In a photograph near the head of the gallery Hermia and Mrs. Dykman are seated by the library fire, and Hermia is discoursing upon a question which has given her a good deal of thought.

“I want to be a New York society woman to my finger-tips,” she exclaims, sitting forward in her chair; “that is, I want to be au fait in every particular. I would not for the world be looked upon as an alien; but at the same time I want to be a distinctive figure in it. I want to be aggressively myself. The New York girl is of so marked a type, Aunt Frances, that you would know one if you met her in a Greek bandit’s cave. She is unlike anything else on the face of the earth. You cross the river to Brooklyn, you travel an hour and a half to Philadelphia, you do not see a woman who faintly resembles her unless she has been imported direct. The New York girl was never included in the scheme of creation. When the combined forces of a new civilization and the seven-leagued stride of democracy made her a necessity, Nature fashioned a mold differing in shape and tint from all others in her storehouse, and cast her in it. It is locked up in a chest and kept for her exclusive use. The mold is made of ivory, and the shape is long and straight and exceeding slim. There is a slight roundness about the bust, and a general neatness and trimness which are independent of attire. And each looks carefully fed and thoroughly groomed. Each has brightness in her eye and elasticity in her step. And through the cheek of each the blood flows in exactly the same red current about a little white island. Now all this is very charming, but then she lacks—just a little—individuality. And I must have my distinctive personality. There seems nothing left but to be eccentric. Tell me what line to take.”

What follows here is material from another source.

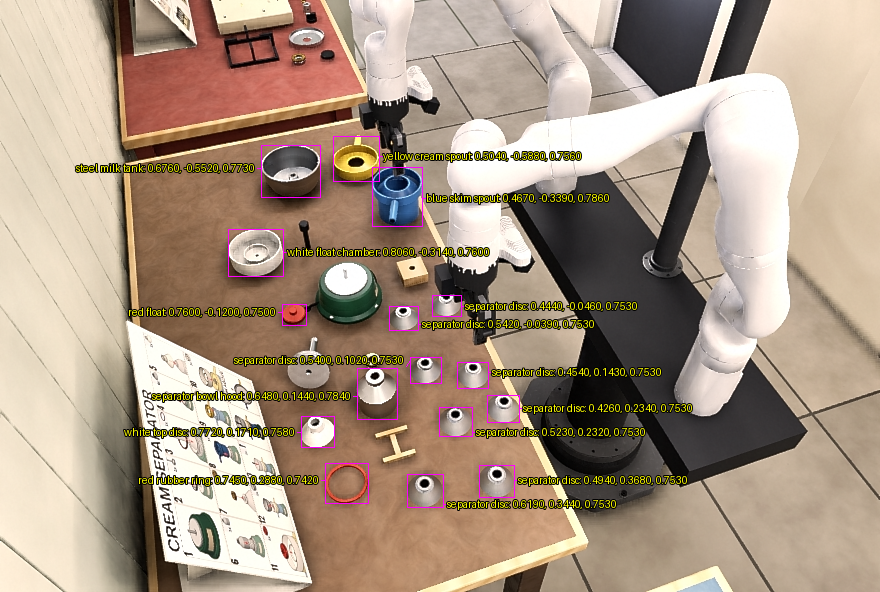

Mrs. Dykman, who has been listening with a slight frown on her brow and a smile on her lips, replies in her low, measured accents, which a cataclysm could not accelerate nor sharpen: “My dear, before I answer your amusing tirade, let me once more endeavor to impress you with the importance of repose. You may be as beautiful and as original as your brains and will can make you, but without repose of manner you will be like an unfinished impressionist daub. Few American women have it unless they have lived in England; but I want you to take coals to Newcastle when you make your début in London society.

“In regard to the other question,” she continues, “experience and observation and thirty years of that treadmill we call society have taught me a good many things. One of these things is that eccentricity is the tacit acknowledgment of lack of individuality. A person with native originality does not feel the necessity of forcing it down people’s throats. The world finds it out soon enough, and likes it in spite of its own even pace and sharply defined creeds. That is, always provided the originality wears a certain conventional garb: if you would conquer the world, you must blind and humor it by donning its own portable envelope. Do you understand what I mean, my dear? You must not startle people by doing eccentric things; you must not get the reputation of being a poseuse—it is vulgar and tiresome. You must simply be quietly different from everybody else. There is a fine but decided line, my dear girl, between eccentricity and individuality, and you must keep your lorgnette upon it. Otherwise, people will laugh at you, just as they will be afraid of you if they discover that you are clever. By the way, you must not forget that last point. The average American woman is shallow, with an appearance of cleverness. You must be clever, with an appearance of shallowness. To the ordinary observer the effect is precisely the same.”

She rises to her feet and adjusts her bonnet. “It is growing late and I must go. Think over what I have said. You have individuality enough; you need not fear that people will fail to find it out; and you assuredly do not look like any one else in New York.”

Hermia stands up and gives Mrs. Dykman’s tournure a little twist. “You are a jewel, Aunt Frances. What should I do without you?”

Whereupon Mrs. Dykman looks pleased and goes home in Hermia’s brougham.

Hermia is fairly launched in society about the first of January, and goes “everywhere” until the end of the season. It gets to be somewhat monotonous toward the end, but, on the whole, she rather likes it. She is what is called a success; that is to say, she becomes a professional beauty, and is much written about in the society papers. She receives a great many flowers, constant and assiduous attention at balls, and her dancing is much admired. She gets plenty of compliments, and is much stared upon at the opera and when driving in the park. Her reception days and evenings are always crowded, and her entertainments—supervised by Mrs. Dykman and a valuable young man named Richard Winston—are pronounced without flaw, and receive special mention in the dailies.

And yet—Hermia rubbed her fingers thoughtfully up and down several of the pictures as if to make their figures clearer—in her heart she did not deem herself an unqualified success. Men ran after her—but because she was the fashion, not because they loved her.

During that first winter and the ensuing season at Newport, she had a great many proposals, but with two or three exceptions she believed them to have been more or less interested. She did not seem to “take” with men. This had angered her somewhat; she had expected to conquer the world, and she did not like obstacles.